Lung Rheology Responds Differently to Chemotherapy-induced or Native Tumor-derived Microparticles

The mechanics of the tumor microenvironment greatly affects the cell and whole tumor growth rate, the tumor cells’ invasive capacity, and their survival following treatment. Following chemotherapy, tumor cells respond by shedding increased numbers of tumor-derived microparticles (TMPs). It has been shown those TMPs support tumor growth. However, the physical and mechanobiological changes in the pre-metastatic sites which support tumor cell seeding have not been determined. Here, we have evaluated the effects of TMPs shed from breast cancer cells and TMPs treated with paclitaxel on rheology of organs in cancer-free mice.

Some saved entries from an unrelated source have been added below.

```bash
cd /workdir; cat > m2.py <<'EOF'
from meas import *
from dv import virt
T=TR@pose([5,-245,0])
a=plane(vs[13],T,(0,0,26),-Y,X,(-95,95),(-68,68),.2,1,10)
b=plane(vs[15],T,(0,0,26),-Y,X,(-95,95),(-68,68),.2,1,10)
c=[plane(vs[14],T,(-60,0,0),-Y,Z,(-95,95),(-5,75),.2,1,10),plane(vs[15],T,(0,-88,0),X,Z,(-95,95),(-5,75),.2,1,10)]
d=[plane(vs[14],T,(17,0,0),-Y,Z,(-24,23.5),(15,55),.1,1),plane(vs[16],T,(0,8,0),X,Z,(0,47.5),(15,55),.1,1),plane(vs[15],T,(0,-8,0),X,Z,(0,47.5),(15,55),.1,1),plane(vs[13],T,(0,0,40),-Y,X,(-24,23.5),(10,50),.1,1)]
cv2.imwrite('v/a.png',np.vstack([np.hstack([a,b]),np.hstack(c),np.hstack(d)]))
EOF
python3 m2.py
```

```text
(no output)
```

We measure various mechanical properties (e.g. elasticity and stiffness) of the tissue slices using shear rheometry. We observe that mouse lungs are in general viscoelastic with mucosal-like rheology. Following the in vivo exposure to control TMPs, we observe a wide range of stiffness both between mice and within slices from the same mouse; this shows the heterogeneity of the lung structure. In contrast, in lung slices from mice exposed to chemotherapy-induced TMPs we observe reduced and more homogenous stiffness. Furthermore, we observe statistically significant differences in the residual plasticity induced in the different samples when physiological-level deformations are induced; those relate e.g. to normal and heavy breathing cycles. Specifically, lungs expose to chemotherapy-induced TMPs are less compliant, they show less change in stiffness under low and high strains. Our results demonstrate that exposure to TMP induces changes in tissue (even) when cancer cells are not present in the body. These changes may indicate preparation of tumor-favorable pre-metastatic changes at a distant site.